Já não é sem hora, depois de incontáveis contagens regressivas, ponho os
pés pra fora da cama – primeiro o pé direito. Vou descalço, sinto a poeira
encher meus pés. A porta branca, com a pintura descascada, a chave remoída, as
dobradiças rangendo irritantemente. O apartamento está igualmente sujo, não se
varre desde o mês passado. No entanto, está notadamente mais arejado que o
quarto. É como se eu me desvencilhasse das ferragens do avião que despencou
durante a madrugada e caminhasse pelas ruas barrentas das cercanias do deserto.
Tomo um copo de leite maltado, me observo longamente no espelho, faço as coisas
sem pressa alguma, apesar do atraso gritante.
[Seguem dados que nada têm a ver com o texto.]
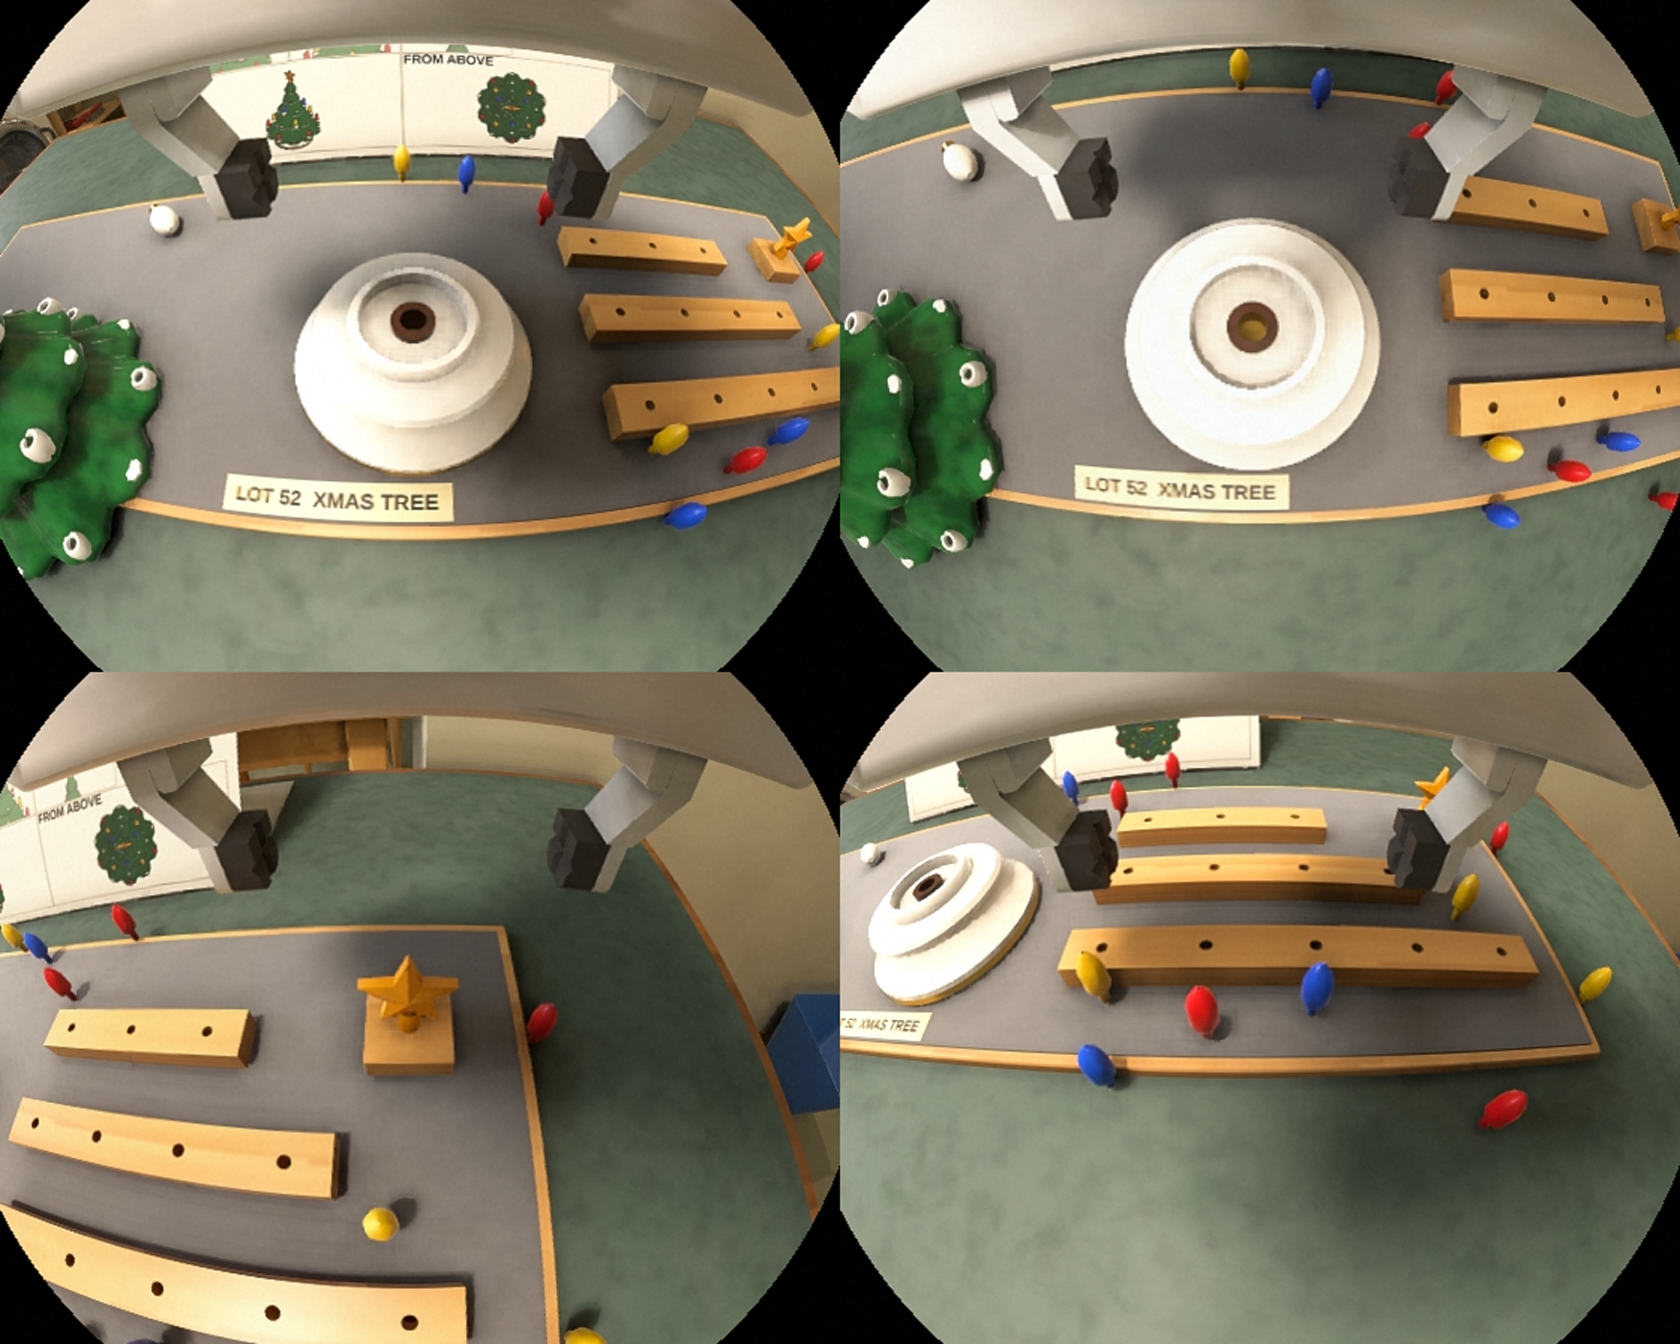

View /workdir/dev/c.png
Meu coração sente o peso da angústia que oprime tantas pessoas. Penso no
ônibus, no calor extenuante pelas ruas, aqueles odores misturados, as
expressões vazias lançadas a esmo, janela afora. Penso na quantidade excessiva
de trabalho que se precipita pelo caminho da minha proatividade. Tem dias que
jogo água no rosto, pra dar alguma coragem. Tem dias que vou direto para o
chuveiro e abro o fluxo de água no máximo. Tem dias que vejo o chuveiro
despejar aquela água sem fim e apenas observo, não consigo me molhar e
continuar o ritual. Será que dá pra chegar um pouco mais tarde? Se eu pegar um
Uber hoje, vou comprometer o meu orçamento? Enfim, que se foda. Eu vou e faço.
Esqueço toda aquela bagunça de porta trancada e ponho os pés na rua. Já pela
rua, realmente esqueço da confusão do quarto, me tranquilizo. É apenas um
paliativo, não é, doutor? Mas o que fazer?